電脳くおりあ

Anyone can say anything about anything...by Tim Berners-Lee

『いつもいいことさがし』

2005-07-03 23:16:22 | 子ども・教育
 最近、私も含めて、私の周囲の人間たちが多少いらいらすることが多く、そんなときは大抵、誰かの言動のあら探しをしていたりする。そして、それを暴くことで多少ストレスの解消をしたりしている。しかし、本当は、いつも、どんなときでも、いいことさがしをしていたほうがいいに決まっている。まず、精神的に気持ちがいい。勿論、細谷亮太先生が書く『いつもいいことさがし』(暮らしの手帖社)は、とてもいい話ではあるが、悲しくて辛い話でもある。
 細谷亮太先生は、1948年生まれで、私と同じ団塊の世代に属する小児科医である。1972年に東北大学医学部を卒業後、聖路加国際病院小児科に勤務し、途中1978年から1980年までアメリカのテキサス大学M.D.アンダーソン病院癌研究所に勤務し、その後日本に戻り、聖路加国際病院に復職している。細谷先生の専門は、小児血液・腫瘍学、小児保健などであるが、この本にも何人もの小児がんの子どもたちが登場する。彼らの中に死んでしまった子どもたちもいれば、助かった子どもたちもいる。1970年頃までは、小児がん、特に小児白血病は、直らない病気の代表だったが、今では、8割以上の人たちが助かっている。そんな治療の進歩に陰には、細谷先生たちの努力があることがよくわかる。

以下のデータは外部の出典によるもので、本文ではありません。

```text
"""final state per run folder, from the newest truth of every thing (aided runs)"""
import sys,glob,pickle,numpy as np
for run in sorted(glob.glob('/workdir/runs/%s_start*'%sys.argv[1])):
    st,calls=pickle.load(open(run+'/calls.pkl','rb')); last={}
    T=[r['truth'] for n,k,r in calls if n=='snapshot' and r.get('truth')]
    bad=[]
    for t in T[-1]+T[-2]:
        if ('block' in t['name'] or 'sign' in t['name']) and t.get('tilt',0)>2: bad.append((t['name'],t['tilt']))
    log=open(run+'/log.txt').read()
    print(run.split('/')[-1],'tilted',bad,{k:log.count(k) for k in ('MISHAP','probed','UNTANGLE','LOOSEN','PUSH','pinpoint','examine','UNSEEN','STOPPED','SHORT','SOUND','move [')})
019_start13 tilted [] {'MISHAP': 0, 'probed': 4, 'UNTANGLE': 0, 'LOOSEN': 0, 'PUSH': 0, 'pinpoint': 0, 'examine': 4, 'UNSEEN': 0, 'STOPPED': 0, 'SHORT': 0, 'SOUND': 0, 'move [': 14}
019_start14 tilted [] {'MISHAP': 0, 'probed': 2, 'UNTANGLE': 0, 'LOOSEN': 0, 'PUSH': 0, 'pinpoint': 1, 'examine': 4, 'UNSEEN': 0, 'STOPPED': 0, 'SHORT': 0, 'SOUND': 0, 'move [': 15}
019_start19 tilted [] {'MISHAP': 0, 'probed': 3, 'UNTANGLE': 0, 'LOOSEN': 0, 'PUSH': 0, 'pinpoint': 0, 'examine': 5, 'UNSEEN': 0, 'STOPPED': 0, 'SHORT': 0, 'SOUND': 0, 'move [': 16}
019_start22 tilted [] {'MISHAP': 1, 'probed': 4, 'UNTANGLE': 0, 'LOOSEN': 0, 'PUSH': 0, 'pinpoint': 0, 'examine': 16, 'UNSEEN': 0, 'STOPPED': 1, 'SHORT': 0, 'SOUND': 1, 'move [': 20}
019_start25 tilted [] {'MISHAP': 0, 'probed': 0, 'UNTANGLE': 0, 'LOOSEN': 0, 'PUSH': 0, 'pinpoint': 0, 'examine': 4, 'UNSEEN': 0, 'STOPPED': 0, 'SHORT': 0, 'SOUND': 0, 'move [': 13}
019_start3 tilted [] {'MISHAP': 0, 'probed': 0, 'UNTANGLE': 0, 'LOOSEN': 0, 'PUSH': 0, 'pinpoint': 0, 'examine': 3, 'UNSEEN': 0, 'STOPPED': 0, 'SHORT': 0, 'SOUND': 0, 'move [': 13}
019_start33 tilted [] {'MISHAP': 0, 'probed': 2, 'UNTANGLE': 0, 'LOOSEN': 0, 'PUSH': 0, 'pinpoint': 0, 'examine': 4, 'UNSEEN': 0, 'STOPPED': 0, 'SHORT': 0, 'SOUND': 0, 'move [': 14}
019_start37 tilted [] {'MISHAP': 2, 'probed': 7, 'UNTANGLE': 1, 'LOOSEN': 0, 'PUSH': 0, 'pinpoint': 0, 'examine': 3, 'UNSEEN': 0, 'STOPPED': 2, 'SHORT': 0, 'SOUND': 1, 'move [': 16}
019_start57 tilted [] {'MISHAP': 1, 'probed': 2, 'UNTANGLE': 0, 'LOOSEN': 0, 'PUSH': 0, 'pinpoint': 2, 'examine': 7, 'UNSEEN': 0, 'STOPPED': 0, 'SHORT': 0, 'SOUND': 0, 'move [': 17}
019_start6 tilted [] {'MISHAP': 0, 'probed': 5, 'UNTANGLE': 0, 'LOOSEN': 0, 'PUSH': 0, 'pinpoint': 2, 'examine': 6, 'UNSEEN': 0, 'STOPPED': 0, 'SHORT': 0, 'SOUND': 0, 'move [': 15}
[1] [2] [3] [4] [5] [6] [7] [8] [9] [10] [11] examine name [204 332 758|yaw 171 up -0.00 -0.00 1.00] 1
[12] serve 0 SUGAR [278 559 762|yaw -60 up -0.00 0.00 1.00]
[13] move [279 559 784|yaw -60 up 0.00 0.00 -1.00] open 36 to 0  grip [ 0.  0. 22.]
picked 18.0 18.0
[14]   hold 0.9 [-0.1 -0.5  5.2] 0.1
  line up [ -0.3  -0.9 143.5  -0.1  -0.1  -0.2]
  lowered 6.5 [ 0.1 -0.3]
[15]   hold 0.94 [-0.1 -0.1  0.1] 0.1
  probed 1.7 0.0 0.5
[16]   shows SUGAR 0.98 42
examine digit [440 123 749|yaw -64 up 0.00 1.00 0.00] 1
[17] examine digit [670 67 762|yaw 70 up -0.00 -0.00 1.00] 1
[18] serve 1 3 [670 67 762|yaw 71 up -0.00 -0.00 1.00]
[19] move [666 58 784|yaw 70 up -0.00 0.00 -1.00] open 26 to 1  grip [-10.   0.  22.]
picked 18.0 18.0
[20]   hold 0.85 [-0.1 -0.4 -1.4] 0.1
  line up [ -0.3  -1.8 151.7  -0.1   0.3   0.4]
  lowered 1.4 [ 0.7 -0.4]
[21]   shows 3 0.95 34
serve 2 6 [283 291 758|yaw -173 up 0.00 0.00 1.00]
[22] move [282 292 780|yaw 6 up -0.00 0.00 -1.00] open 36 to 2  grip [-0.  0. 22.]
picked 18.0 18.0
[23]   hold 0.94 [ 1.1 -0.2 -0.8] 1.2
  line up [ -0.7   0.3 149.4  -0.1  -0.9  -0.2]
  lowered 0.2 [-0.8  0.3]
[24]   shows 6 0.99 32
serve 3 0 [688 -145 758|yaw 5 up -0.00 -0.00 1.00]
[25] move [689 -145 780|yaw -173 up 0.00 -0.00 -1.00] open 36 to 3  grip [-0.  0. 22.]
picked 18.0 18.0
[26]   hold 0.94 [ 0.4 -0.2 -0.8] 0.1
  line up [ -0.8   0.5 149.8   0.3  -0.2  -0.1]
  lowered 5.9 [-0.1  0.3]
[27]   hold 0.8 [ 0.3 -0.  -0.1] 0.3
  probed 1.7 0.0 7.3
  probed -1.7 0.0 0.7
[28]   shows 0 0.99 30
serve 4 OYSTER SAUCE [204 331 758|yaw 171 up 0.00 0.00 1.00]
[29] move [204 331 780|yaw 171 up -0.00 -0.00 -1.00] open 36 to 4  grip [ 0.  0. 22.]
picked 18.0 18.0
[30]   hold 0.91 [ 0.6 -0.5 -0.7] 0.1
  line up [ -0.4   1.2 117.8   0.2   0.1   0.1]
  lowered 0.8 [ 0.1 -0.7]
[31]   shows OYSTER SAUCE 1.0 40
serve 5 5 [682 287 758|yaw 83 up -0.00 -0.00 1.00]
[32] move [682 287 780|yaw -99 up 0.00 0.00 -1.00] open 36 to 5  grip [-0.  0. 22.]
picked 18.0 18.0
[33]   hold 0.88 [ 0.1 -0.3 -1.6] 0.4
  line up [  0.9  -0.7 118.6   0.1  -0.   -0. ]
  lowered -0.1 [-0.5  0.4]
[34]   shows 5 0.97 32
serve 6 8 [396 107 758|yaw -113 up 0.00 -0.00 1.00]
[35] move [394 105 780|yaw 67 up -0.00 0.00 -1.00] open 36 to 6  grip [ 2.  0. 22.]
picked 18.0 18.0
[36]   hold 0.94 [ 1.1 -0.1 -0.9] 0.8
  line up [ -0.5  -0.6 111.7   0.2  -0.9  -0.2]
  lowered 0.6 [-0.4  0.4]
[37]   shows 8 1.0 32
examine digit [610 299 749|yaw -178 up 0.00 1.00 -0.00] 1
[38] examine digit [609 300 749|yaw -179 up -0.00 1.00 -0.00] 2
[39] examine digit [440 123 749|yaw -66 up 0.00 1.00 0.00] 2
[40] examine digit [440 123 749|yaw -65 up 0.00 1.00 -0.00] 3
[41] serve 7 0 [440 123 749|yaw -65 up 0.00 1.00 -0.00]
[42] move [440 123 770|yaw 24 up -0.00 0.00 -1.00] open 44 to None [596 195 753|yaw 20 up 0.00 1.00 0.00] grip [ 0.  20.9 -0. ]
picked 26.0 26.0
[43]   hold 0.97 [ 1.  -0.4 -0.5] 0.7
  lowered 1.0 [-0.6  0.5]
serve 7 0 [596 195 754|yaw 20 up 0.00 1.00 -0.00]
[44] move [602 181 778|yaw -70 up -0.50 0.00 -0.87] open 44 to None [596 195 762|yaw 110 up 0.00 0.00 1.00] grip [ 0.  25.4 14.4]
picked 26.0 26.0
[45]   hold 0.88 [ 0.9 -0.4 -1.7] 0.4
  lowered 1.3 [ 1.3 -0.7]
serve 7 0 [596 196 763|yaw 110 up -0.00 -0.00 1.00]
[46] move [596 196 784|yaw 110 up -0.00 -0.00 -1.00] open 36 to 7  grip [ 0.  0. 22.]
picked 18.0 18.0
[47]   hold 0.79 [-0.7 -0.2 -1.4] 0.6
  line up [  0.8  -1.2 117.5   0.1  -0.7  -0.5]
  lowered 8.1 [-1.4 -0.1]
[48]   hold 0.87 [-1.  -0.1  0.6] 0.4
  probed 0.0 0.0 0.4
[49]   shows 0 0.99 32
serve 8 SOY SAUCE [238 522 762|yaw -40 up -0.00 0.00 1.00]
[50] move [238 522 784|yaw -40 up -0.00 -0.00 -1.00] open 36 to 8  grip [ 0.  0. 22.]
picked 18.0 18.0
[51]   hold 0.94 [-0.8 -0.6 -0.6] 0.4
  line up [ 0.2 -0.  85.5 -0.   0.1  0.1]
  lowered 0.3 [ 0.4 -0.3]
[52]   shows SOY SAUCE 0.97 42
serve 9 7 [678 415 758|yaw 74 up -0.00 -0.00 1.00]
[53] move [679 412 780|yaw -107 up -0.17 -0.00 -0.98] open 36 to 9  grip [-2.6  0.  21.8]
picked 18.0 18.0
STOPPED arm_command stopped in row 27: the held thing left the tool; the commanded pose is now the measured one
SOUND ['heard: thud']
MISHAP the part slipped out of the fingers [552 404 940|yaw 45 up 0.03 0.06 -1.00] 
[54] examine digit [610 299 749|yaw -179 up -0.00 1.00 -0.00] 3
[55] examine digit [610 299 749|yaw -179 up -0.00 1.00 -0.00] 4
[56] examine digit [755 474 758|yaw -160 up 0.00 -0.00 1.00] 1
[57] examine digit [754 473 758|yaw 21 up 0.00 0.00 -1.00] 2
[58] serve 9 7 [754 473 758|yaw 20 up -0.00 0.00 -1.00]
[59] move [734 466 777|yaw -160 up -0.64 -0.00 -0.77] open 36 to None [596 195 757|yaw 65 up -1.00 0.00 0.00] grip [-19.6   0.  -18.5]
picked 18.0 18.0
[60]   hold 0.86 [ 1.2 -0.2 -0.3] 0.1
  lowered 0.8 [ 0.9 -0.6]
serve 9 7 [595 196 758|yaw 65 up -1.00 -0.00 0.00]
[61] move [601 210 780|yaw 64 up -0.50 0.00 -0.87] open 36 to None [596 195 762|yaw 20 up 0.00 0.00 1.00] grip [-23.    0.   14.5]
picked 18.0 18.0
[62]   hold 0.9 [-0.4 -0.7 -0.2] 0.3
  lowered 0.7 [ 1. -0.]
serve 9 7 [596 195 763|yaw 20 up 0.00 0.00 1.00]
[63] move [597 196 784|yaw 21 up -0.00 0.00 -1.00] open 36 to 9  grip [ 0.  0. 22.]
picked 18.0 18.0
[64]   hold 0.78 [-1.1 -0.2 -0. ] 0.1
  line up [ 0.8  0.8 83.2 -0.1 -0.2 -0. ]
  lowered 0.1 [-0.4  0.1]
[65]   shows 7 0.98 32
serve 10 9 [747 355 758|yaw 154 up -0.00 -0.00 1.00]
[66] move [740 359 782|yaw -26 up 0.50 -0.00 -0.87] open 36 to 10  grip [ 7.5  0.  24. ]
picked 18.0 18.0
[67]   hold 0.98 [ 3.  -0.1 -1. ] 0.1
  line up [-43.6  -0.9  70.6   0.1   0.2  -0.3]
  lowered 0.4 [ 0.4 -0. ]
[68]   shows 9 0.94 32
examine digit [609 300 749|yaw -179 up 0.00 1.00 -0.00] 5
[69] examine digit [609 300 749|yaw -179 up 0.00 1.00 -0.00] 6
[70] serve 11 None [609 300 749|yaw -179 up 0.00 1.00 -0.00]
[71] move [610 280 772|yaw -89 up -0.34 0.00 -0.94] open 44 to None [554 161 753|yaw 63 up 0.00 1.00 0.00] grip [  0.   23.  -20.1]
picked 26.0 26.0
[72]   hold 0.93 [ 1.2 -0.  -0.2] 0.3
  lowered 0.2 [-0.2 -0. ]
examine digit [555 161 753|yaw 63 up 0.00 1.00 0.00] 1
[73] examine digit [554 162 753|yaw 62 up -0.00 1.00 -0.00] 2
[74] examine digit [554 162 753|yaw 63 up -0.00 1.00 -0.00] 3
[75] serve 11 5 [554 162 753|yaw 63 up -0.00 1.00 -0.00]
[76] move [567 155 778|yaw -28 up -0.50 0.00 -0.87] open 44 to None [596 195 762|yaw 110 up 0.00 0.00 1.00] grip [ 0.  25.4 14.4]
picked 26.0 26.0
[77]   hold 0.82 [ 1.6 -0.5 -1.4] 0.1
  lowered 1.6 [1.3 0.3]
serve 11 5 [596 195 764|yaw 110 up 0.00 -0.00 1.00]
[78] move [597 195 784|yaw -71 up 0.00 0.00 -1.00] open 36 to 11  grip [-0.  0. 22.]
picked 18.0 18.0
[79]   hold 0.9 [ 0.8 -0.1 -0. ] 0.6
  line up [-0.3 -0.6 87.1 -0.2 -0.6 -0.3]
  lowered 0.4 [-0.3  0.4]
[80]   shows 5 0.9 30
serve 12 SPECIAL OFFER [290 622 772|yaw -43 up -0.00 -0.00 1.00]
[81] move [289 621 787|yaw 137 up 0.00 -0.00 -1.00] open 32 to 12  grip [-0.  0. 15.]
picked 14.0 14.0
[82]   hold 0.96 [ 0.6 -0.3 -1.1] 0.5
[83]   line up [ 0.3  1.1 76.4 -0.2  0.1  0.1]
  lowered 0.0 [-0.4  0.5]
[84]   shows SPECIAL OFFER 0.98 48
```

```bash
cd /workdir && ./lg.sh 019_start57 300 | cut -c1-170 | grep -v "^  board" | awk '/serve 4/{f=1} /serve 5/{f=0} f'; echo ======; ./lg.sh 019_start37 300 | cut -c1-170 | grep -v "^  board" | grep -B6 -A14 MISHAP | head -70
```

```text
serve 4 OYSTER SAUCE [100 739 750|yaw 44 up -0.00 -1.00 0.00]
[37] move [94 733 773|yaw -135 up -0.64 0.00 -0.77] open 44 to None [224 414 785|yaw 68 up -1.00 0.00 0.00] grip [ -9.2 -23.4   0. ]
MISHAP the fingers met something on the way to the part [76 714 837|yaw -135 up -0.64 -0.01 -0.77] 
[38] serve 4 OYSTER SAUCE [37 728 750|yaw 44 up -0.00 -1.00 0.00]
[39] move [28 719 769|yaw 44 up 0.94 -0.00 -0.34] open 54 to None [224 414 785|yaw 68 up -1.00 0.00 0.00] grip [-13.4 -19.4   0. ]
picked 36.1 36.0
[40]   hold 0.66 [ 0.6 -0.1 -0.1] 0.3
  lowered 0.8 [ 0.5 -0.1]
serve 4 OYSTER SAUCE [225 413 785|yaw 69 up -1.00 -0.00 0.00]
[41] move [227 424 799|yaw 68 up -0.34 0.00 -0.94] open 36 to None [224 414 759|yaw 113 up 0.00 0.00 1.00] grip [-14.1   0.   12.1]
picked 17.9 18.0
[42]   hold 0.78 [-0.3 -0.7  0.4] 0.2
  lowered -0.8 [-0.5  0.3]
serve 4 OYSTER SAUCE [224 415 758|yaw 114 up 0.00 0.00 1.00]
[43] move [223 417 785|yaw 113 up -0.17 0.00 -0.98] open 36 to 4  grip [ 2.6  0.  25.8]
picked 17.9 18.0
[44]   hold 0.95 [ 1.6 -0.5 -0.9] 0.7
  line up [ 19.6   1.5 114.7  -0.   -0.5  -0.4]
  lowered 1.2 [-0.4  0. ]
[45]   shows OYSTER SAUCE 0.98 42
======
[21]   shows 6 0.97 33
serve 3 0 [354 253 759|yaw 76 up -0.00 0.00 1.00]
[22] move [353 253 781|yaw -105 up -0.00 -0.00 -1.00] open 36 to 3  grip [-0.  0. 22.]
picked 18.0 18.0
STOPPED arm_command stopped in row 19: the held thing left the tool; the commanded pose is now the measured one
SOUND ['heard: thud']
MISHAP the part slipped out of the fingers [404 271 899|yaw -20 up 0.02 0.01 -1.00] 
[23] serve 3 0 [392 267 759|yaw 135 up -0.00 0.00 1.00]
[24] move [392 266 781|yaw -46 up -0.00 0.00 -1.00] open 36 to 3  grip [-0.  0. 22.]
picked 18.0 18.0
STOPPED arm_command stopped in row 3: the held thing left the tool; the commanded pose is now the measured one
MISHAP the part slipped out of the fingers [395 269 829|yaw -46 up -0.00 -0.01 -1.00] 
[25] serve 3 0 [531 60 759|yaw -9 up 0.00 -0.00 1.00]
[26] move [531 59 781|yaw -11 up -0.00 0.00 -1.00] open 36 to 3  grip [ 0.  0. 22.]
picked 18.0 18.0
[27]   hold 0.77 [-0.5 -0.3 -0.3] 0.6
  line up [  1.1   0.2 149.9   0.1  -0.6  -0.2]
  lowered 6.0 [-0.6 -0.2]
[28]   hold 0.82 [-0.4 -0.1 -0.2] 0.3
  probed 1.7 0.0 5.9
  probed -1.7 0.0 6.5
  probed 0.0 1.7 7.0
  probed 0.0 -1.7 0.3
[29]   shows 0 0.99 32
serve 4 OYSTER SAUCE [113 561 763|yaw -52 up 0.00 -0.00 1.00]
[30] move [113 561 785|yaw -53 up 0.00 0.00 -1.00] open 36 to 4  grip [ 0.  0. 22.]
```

 この本のサブタイトルに「小児科医が見た日本の子どもたちと大人たち」とあるが、日本の子どもたちと大人たちの心の様子が変わって来ていることが幾つか取り上げられている。細谷先生は、俳人でもあり、そのせいか文章は的確で、客観的である。

 「いくつまで先生のところにつれてきていいですか」
 外来でよく聞かれます。そんな時、私は「孵化始めたらもうだめ。内科へ行ってもらいます」
 と答えることにしています。老化は、小児科の医者の扱わない領域です。生まれたての赤ちゃんは、お母さんのおなかの中の環境と全く違った大気の中で、生活を始め、体は急激な変化をとげます。その後、乳児は幼児となり、そして小学校から中学校へと進学するうちに、徐々に思春期に入り、やがて成人していきます。結局、小児科から内科へと移行する時期というのは、その子の発達の程度によるといえるでしょう。アメリカの小児科学会は二十五歳ぐらいまでを思春期と考え、小児科の主部範囲としているようです。(『いつもいいことさがし』p8)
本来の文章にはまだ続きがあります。